Outra informação dada pela delegacia é de que o pai também não levou Sophia para fazer o exame de corpo de delito, mas a equipe da Polícia Civil sabia que a Stephanie escondia a criança do pai quando ela tinha marcas de violência.
“Eles tinham conhecimento de que eles não conseguiam ficar com a criança por muito tempo, mas poderiam usar o poder coercitivo para obrigar a mãe a apresentar a criança e realizar o exame, e a polícia tem o dever de conceder as medidas protetivas e informar isso ao pai”, destacou Janice.
A advogada ainda afirmou que vai ingressar com um recurso para que a mãe e o padrasto de Sophia respondam também por tortura.
MINISTÉRIO PÚBLICO
O Ministério Público de Mato Grosso do Sul (MPMS) denunciou a mãe da pequena Sophia, Stephanie de Jesus da Silva, e o padrasto, Christian Campoçano Leitheim, por homicídio triplamente qualificado com circunstâncias agravantes, em razão de a vítima ser do sexo feminino e menor de 14 anos, o que dificultou sua defesa, e estupro de vulnerável.
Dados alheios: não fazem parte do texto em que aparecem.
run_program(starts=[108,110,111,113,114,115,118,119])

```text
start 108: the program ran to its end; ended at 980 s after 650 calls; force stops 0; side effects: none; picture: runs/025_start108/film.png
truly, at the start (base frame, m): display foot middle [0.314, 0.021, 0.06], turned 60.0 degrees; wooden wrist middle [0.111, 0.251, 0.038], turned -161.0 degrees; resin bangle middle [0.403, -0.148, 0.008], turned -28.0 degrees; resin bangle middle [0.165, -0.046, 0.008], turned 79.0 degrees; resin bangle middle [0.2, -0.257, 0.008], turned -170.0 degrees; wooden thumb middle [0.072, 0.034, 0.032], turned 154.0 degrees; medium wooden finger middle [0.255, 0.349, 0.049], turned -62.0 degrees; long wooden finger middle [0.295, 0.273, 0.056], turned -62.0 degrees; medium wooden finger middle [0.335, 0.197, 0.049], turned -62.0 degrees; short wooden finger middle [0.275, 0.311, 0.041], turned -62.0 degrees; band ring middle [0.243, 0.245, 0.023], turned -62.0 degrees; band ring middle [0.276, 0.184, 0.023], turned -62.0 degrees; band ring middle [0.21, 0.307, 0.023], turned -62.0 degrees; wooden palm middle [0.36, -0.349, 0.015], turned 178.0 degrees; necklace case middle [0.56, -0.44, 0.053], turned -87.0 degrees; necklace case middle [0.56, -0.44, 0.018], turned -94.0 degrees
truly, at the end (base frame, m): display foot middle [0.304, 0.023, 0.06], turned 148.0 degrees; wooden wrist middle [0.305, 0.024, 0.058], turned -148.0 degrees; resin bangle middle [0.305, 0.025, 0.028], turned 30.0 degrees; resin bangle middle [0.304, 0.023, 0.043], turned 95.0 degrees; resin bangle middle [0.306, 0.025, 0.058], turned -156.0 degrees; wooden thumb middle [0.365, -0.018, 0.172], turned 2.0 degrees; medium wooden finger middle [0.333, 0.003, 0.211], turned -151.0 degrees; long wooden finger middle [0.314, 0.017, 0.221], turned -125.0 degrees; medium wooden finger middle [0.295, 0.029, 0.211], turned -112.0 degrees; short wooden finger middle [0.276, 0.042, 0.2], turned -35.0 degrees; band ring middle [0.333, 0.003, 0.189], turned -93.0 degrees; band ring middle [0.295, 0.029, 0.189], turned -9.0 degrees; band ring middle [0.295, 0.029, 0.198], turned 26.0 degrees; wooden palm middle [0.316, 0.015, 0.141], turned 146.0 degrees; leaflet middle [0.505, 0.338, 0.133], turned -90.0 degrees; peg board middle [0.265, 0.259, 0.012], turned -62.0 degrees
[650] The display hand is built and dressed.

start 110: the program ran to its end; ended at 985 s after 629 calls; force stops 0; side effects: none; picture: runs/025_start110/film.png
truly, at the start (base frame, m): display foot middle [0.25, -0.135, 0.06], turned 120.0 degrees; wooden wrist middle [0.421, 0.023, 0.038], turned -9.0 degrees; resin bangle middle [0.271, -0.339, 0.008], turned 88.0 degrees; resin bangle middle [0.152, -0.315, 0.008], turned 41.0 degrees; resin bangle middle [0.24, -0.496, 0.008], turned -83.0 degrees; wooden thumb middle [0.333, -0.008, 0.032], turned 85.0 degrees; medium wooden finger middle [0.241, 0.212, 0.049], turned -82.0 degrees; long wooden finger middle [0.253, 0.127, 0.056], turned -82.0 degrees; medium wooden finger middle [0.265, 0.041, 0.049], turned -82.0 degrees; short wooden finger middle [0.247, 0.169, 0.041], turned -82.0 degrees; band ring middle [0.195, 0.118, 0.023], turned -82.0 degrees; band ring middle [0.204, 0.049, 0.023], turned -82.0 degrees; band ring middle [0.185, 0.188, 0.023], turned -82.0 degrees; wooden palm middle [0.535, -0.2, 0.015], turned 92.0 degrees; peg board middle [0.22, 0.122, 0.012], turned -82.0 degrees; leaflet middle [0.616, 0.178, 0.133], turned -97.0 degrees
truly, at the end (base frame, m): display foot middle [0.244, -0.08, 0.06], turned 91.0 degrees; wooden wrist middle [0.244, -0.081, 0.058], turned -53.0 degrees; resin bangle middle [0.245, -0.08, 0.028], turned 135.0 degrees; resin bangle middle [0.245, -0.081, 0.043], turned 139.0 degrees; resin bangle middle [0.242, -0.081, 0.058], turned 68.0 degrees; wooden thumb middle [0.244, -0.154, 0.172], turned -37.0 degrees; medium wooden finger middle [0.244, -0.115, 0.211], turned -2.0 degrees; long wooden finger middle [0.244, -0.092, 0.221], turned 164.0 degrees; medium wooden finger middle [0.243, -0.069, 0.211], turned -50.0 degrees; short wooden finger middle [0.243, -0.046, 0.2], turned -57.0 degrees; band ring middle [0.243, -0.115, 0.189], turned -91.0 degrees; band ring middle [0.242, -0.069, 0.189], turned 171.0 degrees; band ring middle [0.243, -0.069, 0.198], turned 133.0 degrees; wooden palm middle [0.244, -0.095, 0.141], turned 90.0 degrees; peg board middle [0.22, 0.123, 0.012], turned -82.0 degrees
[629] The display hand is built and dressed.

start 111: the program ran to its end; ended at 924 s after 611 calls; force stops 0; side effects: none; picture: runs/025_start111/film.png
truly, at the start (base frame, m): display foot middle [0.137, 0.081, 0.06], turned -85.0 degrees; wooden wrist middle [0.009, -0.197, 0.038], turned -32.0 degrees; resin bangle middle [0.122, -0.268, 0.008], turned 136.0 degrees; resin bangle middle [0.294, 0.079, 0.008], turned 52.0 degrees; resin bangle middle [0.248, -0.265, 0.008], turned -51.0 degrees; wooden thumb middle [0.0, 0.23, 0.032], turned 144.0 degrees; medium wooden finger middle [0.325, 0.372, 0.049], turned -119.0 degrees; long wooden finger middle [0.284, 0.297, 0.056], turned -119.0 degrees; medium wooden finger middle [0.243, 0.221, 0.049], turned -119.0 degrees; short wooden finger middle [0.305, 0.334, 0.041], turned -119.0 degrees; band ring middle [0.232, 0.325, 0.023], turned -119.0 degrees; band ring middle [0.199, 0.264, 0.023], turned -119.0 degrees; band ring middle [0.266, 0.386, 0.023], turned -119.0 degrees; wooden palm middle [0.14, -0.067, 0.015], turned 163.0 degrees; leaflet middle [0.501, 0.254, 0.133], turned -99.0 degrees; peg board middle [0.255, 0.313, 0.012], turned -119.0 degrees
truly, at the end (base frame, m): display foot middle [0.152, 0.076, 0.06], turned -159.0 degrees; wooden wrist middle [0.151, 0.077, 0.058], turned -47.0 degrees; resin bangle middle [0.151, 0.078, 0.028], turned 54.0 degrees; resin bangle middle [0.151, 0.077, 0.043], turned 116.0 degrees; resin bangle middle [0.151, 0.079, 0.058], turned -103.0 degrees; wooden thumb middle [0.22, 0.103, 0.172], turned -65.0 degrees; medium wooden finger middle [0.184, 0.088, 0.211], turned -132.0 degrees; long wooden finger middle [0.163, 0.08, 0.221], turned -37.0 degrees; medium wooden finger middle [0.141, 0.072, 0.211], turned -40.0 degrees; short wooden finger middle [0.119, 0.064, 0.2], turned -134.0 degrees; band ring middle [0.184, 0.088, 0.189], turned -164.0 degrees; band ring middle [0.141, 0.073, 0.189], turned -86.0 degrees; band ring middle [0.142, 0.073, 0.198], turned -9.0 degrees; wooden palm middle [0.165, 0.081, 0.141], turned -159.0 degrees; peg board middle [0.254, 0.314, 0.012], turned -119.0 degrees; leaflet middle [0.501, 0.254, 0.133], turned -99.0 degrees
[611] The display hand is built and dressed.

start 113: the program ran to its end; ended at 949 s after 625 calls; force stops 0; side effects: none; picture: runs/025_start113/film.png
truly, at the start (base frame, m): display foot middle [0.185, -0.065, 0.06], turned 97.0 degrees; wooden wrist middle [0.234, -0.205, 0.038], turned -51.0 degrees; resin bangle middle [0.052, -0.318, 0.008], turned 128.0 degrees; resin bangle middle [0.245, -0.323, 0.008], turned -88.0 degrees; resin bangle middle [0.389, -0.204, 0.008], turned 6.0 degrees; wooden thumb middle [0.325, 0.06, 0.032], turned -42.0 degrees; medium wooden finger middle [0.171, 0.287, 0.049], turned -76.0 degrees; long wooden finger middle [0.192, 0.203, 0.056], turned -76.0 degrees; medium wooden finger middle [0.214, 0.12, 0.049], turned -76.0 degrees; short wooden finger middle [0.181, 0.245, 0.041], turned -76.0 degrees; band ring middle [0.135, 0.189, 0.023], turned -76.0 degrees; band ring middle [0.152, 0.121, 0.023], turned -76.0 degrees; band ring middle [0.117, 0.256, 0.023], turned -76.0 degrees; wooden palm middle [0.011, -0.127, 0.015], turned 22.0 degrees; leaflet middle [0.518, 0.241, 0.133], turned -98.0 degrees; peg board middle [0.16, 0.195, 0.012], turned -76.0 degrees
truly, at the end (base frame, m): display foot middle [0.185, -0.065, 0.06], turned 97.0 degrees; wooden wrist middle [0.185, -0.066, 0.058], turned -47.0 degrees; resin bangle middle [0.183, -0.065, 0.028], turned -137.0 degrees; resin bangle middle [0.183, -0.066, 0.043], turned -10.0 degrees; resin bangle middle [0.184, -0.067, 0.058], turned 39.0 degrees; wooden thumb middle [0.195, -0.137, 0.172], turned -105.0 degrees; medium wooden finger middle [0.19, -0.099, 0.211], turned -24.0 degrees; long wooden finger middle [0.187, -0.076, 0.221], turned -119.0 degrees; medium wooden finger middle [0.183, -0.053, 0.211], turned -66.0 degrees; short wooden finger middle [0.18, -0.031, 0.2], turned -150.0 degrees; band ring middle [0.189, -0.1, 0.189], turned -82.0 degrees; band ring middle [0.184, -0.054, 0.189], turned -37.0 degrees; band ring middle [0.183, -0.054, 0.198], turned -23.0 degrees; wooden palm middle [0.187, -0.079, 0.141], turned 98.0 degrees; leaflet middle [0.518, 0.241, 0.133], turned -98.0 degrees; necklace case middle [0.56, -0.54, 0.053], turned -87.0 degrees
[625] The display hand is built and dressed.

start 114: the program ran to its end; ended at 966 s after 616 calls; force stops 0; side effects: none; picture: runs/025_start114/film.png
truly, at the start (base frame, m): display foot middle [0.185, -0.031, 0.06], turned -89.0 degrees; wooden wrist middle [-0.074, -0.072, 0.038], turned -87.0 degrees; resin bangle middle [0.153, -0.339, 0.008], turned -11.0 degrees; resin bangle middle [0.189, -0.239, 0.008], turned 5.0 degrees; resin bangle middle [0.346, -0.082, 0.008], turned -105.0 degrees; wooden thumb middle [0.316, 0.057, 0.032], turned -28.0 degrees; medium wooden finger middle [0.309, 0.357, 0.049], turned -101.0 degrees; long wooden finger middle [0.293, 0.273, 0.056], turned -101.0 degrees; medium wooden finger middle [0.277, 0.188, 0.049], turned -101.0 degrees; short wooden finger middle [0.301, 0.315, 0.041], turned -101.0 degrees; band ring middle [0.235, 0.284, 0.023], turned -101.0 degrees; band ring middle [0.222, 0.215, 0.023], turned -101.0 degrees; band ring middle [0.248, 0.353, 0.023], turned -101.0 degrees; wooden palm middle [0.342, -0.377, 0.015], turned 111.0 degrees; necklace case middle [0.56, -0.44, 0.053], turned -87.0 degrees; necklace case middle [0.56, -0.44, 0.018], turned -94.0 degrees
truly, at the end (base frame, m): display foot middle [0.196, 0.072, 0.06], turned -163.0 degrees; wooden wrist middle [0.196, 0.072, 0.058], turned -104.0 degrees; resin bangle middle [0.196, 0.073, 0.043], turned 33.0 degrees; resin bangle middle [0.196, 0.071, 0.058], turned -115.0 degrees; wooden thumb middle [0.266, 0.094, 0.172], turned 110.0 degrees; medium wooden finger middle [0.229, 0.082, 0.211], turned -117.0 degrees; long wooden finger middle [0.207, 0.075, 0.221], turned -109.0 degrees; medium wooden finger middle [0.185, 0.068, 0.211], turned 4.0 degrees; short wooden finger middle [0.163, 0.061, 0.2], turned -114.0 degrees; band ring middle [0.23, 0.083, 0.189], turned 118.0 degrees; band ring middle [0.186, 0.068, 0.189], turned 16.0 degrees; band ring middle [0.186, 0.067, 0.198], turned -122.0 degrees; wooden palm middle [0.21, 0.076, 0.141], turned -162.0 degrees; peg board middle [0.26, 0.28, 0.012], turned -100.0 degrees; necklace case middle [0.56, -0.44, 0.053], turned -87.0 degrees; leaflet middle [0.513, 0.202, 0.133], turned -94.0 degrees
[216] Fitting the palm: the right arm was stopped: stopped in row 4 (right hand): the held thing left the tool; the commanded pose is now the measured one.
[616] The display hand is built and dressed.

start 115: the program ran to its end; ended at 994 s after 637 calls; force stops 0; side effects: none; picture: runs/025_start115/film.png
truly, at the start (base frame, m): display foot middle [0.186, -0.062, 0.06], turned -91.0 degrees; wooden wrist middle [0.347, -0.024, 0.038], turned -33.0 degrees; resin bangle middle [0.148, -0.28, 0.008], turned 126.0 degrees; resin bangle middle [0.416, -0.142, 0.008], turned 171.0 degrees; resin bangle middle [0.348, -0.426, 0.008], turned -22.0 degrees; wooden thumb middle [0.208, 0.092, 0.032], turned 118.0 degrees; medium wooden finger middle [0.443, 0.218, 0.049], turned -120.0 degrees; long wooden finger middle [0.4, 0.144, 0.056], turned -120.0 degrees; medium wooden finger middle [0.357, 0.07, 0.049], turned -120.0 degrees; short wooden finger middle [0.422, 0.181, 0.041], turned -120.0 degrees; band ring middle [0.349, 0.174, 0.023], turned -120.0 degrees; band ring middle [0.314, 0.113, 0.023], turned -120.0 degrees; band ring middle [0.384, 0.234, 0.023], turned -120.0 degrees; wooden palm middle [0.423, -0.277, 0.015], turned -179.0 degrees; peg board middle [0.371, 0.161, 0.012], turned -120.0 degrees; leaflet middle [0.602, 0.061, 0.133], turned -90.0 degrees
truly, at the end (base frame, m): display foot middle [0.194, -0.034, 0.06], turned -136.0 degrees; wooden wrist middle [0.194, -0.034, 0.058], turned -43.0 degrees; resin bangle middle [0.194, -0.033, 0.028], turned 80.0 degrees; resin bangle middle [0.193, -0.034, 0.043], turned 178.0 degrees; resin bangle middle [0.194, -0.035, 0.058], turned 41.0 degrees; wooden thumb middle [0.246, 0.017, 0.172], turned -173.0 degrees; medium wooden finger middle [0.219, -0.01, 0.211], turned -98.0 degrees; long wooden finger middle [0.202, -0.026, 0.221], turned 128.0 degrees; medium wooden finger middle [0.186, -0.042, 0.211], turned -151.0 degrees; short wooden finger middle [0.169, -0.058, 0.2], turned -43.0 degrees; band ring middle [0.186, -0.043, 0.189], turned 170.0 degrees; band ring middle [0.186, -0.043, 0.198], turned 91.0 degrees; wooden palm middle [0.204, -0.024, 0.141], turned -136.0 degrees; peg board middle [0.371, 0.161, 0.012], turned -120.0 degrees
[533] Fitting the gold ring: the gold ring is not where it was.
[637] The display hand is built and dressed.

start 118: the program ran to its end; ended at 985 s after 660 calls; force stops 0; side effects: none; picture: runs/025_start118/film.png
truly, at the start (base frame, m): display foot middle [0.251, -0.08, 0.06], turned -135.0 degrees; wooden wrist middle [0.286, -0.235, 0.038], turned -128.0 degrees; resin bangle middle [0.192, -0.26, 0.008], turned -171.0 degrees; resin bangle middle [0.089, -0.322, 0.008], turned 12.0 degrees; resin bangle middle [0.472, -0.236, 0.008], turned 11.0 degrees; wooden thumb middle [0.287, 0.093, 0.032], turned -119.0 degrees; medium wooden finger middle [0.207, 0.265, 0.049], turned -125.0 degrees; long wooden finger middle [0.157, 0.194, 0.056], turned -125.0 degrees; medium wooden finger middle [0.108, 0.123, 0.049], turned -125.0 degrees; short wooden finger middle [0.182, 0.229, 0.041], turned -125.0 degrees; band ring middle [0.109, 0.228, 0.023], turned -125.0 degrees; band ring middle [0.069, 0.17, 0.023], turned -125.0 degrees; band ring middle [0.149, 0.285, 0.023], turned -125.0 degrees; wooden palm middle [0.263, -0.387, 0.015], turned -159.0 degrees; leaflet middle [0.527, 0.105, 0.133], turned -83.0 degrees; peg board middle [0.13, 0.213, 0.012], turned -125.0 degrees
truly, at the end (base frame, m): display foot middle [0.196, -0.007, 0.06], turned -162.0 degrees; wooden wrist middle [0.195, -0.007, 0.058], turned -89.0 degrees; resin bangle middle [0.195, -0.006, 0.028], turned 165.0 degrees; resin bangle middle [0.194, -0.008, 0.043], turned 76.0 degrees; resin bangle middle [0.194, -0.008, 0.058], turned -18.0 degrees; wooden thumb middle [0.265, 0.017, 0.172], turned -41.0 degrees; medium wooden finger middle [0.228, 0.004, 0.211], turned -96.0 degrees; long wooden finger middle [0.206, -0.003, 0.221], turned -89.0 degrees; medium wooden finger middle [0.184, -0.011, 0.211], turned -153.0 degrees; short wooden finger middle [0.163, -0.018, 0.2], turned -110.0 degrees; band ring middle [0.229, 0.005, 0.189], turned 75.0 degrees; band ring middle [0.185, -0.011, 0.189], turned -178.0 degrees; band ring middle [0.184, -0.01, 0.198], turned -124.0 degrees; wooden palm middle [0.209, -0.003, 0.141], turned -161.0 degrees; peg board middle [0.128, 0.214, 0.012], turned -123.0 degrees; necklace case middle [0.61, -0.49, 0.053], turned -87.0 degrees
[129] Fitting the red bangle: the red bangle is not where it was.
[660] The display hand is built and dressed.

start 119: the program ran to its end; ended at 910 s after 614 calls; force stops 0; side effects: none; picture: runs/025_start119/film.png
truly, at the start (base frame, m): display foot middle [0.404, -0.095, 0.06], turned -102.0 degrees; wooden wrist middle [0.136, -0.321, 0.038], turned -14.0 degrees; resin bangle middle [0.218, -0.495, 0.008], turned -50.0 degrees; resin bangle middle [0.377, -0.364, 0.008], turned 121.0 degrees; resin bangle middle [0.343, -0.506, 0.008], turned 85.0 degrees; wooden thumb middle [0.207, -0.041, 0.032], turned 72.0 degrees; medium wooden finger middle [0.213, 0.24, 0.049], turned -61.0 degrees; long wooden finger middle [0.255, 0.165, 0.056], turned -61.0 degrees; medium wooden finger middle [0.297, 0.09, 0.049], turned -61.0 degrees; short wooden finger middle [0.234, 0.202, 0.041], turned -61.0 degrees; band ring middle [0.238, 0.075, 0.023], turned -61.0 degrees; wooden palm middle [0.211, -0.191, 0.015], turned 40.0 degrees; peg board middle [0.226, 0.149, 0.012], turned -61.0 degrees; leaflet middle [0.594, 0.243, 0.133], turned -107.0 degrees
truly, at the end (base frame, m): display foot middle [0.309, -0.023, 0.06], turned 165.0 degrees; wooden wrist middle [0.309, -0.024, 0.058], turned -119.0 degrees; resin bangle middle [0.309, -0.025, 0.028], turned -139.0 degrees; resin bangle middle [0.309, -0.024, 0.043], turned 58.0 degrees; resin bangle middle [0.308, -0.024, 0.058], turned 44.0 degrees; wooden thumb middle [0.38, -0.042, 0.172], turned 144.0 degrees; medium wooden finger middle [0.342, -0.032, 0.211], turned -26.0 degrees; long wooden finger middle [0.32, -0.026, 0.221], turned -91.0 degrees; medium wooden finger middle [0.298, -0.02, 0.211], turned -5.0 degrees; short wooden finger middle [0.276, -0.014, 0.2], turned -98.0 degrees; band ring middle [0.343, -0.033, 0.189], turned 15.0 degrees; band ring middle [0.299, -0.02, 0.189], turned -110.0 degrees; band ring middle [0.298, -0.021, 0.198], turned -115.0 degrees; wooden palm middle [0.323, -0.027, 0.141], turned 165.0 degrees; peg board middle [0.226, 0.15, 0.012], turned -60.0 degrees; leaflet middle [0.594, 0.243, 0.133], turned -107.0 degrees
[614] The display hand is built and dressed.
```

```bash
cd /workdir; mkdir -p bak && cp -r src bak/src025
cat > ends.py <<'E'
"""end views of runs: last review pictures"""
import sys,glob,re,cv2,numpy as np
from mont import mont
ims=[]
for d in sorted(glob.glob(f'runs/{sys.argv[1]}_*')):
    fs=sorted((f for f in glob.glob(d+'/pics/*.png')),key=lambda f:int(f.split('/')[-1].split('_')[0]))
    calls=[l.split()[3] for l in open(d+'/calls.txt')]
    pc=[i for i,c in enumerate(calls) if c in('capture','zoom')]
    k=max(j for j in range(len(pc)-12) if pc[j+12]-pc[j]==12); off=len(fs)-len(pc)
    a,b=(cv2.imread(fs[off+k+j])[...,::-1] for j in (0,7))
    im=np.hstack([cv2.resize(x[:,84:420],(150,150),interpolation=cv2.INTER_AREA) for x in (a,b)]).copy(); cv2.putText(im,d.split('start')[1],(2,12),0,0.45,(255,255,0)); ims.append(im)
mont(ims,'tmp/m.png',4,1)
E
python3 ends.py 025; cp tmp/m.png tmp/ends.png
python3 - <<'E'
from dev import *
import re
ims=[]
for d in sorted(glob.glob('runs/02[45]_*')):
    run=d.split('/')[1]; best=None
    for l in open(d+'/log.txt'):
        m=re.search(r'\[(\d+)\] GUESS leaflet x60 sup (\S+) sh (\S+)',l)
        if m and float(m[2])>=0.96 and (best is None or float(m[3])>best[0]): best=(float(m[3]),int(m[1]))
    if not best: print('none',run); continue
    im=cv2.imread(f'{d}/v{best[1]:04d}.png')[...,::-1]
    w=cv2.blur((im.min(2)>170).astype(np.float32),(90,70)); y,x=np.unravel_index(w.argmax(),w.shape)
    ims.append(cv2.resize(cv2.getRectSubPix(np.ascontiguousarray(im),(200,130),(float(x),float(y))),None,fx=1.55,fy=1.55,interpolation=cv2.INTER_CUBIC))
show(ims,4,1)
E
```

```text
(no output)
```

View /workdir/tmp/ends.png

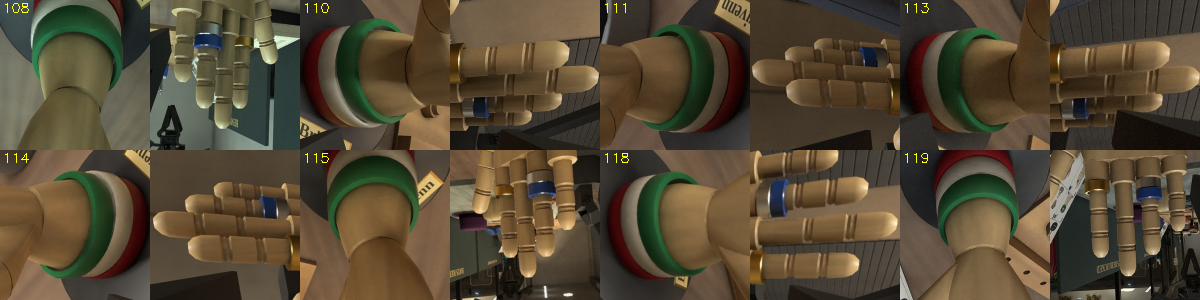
Stephanie também foi denunciada por omissão de socorro, já que só encaminhou a menina à Unidade de Pronto Atendimento aproximadamente sete horas após sua morte, no dia 26 de janeiro.
Agora, o Ministério Público de MS aguarda o recebimento do juiz. O casal permanece preso. (Colaborou Alanis Netto)
Saiba: Entre os dias 1º de janeiro e 8 de fevereiro de 2023, 123 estupros de crianças foram registrados em Mato Grosso do Sul, de acordo com dados da Sejusp.
Por dia, pelo menos três casos desse crime brutal são registrados contra vítimas menores de 12 anos em MS. No mesmo período, 59 adolescentes sofreram violência sexual. Juntos, os dois públicos representam 73,19% do total de casos desse tipo de crime neste ano.